Zinc Accumulation in Indian Mustard as Influenced by Nitrogen and Phosphorus Nutrition

Abstract

Mineral nutrition influences plant growth and absorption of elements, which are two factors that influence the accumulation of elements in plant tissues. Proper nutrition may enhance zinc (Zn) accumulation in plants and their potential for land remediation by phytoextraction. Objectives of this study were to determine the effects of nitrogen (N) and phosphorus (P) supply on growth and Zn accumulation by Indian mustard (Brassica juncea Czern.) under simulated Zn‐contaminated conditions. In a factorial experiment, B. juncea (accession 426308) was supplied with five levels of N (50, 150, 250, 350, and 450 mg L−1) in combination with four levels of P (5, 20, 35, and 50 mg L−1) for 3 weeks in solution culture. All solutions contained 3.0 mg Zn L−1, a level of Zn determined to cause Zn toxicity in B. juncea.

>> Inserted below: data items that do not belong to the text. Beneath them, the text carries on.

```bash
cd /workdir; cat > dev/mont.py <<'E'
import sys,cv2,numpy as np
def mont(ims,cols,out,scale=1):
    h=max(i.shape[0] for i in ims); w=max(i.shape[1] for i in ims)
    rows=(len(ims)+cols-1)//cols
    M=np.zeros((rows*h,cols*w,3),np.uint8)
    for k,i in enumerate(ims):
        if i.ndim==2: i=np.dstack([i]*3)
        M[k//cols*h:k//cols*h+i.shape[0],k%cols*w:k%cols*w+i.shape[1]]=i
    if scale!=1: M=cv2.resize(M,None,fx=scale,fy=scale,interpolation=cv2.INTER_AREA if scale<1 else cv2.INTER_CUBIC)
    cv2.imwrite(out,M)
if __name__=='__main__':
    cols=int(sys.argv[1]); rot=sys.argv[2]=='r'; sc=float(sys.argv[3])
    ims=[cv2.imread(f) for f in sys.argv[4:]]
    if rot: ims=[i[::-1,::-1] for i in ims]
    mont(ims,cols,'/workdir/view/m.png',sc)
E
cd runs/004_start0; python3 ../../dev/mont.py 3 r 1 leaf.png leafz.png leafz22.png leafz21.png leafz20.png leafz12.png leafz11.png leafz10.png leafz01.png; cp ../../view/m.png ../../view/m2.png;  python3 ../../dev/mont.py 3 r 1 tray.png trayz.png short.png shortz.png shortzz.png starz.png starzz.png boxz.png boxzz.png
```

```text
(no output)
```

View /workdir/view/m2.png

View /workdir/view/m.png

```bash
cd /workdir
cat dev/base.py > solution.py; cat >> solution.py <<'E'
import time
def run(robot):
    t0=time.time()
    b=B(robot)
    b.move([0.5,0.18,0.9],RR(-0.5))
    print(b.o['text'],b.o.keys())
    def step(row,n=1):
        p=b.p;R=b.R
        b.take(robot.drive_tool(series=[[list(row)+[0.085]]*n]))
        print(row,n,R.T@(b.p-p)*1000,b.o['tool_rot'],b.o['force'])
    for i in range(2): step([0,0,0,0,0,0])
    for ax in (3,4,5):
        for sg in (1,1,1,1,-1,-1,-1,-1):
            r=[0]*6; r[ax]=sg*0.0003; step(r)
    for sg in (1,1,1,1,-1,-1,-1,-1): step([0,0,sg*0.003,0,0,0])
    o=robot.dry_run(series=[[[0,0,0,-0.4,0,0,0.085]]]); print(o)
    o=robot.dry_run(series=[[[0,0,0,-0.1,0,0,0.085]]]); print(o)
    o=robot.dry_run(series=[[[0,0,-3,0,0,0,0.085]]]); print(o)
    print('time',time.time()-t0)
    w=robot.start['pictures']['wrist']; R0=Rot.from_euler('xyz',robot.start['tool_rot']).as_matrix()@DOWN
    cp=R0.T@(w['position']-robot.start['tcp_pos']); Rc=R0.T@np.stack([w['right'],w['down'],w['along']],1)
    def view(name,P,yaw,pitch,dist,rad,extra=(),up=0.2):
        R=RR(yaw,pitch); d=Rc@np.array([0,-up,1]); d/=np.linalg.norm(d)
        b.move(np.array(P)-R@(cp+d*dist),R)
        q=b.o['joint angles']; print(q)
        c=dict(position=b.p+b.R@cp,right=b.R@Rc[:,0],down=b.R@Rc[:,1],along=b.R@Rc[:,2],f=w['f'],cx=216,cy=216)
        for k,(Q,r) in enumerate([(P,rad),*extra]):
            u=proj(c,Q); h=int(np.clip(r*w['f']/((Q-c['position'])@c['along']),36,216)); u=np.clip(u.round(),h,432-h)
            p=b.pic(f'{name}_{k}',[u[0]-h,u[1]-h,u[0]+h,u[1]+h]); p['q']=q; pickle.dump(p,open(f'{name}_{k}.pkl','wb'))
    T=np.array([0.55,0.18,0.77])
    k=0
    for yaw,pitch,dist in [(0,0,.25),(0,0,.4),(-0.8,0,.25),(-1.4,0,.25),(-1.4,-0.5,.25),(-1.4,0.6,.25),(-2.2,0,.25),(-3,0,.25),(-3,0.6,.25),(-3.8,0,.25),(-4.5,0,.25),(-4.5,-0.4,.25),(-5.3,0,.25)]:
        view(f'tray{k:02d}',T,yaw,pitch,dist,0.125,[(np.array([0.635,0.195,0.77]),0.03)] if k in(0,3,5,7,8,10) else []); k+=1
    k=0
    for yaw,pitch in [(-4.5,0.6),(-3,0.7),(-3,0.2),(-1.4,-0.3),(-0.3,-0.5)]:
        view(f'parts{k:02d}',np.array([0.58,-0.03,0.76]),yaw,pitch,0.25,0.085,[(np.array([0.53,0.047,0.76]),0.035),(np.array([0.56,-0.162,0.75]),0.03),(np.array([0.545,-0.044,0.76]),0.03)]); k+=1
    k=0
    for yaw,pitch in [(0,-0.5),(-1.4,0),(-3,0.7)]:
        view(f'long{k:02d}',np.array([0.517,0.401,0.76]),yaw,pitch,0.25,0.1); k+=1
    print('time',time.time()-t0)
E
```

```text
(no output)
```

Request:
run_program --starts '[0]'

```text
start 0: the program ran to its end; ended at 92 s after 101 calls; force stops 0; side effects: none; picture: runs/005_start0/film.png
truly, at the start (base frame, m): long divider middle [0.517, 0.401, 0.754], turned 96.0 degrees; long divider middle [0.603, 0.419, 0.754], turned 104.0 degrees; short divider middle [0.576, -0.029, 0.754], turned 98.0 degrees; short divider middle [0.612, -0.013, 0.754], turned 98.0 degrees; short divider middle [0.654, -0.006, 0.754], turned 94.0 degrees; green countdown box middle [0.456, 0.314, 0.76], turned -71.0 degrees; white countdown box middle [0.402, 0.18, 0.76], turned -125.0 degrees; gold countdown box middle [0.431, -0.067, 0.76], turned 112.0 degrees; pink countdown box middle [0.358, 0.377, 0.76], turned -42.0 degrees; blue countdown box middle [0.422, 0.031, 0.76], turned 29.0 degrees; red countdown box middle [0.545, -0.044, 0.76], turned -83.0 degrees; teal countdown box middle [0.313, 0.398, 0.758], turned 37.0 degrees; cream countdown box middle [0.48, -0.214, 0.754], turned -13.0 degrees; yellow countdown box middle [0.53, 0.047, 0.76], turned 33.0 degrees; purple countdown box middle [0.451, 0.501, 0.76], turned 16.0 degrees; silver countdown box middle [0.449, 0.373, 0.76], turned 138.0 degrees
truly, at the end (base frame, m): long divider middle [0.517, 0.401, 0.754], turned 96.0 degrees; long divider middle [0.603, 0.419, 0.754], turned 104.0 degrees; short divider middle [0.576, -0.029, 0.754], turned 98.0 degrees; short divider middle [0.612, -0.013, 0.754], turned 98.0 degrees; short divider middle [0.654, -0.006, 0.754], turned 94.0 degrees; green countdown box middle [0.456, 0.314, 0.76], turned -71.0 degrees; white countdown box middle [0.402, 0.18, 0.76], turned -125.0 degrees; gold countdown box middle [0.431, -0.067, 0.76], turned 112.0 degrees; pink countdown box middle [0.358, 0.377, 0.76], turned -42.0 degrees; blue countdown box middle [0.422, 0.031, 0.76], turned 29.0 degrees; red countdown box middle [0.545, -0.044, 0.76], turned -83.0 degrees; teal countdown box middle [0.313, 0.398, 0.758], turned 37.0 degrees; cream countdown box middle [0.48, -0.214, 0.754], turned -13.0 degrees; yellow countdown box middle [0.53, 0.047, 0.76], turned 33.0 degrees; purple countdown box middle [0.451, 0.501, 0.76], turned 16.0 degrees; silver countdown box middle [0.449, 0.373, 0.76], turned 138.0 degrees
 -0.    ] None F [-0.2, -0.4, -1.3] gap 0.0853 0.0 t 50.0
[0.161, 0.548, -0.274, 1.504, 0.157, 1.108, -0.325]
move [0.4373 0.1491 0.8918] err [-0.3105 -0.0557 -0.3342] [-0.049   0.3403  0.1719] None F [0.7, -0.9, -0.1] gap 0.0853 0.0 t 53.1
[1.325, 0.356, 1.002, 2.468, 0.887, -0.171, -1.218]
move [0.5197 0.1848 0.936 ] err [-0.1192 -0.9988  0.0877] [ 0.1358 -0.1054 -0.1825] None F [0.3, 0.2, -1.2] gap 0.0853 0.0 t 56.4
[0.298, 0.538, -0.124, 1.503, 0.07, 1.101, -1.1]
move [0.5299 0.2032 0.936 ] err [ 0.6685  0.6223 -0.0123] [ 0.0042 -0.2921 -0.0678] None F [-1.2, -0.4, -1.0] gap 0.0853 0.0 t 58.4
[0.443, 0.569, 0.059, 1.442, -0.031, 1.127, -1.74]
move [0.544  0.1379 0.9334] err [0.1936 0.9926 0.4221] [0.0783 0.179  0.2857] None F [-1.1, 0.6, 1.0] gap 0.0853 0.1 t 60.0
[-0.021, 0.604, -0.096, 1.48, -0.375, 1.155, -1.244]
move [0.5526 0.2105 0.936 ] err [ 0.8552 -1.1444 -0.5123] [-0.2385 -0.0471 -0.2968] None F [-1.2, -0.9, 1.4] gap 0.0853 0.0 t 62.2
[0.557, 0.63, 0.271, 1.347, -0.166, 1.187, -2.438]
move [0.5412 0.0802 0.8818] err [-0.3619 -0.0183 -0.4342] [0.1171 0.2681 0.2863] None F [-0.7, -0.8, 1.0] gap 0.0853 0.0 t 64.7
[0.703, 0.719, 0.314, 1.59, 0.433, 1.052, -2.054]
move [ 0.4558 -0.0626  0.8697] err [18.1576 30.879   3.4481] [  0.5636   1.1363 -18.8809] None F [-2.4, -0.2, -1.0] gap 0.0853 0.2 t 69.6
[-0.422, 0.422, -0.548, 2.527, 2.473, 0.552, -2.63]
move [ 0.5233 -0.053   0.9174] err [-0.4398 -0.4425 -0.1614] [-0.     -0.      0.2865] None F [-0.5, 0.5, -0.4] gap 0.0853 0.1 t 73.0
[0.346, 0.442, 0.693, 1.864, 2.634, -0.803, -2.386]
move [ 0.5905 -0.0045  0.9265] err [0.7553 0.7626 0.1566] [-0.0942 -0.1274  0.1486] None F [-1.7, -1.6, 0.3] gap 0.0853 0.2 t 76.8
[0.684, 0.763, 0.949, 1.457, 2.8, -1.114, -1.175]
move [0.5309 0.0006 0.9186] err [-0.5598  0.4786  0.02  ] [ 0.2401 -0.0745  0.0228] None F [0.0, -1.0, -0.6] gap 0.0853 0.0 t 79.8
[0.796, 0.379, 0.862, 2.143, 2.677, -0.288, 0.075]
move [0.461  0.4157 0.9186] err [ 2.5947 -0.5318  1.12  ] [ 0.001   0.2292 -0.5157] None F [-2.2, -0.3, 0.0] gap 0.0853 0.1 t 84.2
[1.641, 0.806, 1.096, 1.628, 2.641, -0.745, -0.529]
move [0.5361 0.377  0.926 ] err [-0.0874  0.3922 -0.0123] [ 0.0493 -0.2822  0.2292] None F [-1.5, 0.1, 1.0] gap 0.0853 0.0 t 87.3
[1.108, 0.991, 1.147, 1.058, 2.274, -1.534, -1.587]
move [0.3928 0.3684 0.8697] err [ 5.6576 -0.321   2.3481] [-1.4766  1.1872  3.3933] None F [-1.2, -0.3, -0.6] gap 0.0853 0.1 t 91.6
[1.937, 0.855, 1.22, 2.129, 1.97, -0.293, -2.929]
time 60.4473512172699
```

Although plants had a mean leaf Zn concentration of 639 µg g−1, they did not exhibit symptoms of Zn toxicity (chlorosis of young leaves). Shoot dry mass increased from 9.6 to 14.0 g plant−1 with increasing supply of N up to 150 mg N L−1, but higher levels of N supply did not increase shoot mass further. Plant growth was not influenced by the supply of P in solutions. Mean shoot Zn concentration increased from 483 to 680 µg g−1 as the N concentration in solution increased from 50 to 350 mg N L−1, and shoot Zn concentration increased from 580 to 674 µg g−1 as the P supply in solution increased from 5 to 50 mg L−1. Total Zn accumulation (mg plant−1) in B. juncea shoots increased by 100% (from 4.6 to 9.3 mg Zn plant−1) as the supply of N increased from 50 to 350 mg L−1 and by 20% (from 7.3 to 8.8 mg Zn plant−1) as the supply of P increased from 5 to 50 mg L−1. Iron concentrations in B. juncea roots increased, and concentrations in leaves decreased with increasing supply of P, indicating that plants may be more prone to Fe deficiency with increased P fertility. Results suggest that N fertility, and to a lesser extent P fertility, can be used to increase the Zn phytoextraction potential of B. juncea.